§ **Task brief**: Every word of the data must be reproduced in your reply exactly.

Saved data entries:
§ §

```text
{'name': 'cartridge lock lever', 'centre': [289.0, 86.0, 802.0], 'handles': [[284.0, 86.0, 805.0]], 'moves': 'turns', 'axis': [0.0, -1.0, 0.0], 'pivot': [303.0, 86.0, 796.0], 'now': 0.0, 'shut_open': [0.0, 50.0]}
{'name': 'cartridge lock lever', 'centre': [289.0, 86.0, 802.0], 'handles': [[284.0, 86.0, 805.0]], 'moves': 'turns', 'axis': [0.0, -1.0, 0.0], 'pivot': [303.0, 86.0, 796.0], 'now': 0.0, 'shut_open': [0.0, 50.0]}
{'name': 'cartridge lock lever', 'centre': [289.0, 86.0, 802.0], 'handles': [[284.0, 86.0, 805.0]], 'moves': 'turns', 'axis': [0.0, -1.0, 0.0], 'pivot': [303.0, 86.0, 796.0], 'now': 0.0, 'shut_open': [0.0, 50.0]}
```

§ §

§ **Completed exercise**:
```text
{'name': 'cartridge lock lever', 'centre': [289.0, 86.0, 802.0], 'handles': [[284.0, 86.0, 805.0]], 'moves': 'turns', 'axis': [0.0, -1.0, 0.0], 'pivot': [303.0, 86.0, 796.0], 'now': 0.0, 'shut_open': [0.0, 50.0]}
{'name': 'cartridge lock lever', 'centre': [289.0, 86.0, 802.0], 'handles': [[284.0, 86.0, 805.0]], 'moves': 'turns', 'axis': [0.0, -1.0, 0.0], 'pivot': [303.0, 86.0, 796.0], 'now': 0.0, 'shut_open': [0.0, 50.0]}
{'name': 'cartridge lock lever', 'centre': [289.0, 86.0, 802.0], 'handles': [[284.0, 86.0, 805.0]], 'moves': 'turns', 'axis': [0.0, -1.0, 0.0], 'pivot': [303.0, 86.0, 796.0], 'now': 0.0, 'shut_open': [0.0, 50.0]}
```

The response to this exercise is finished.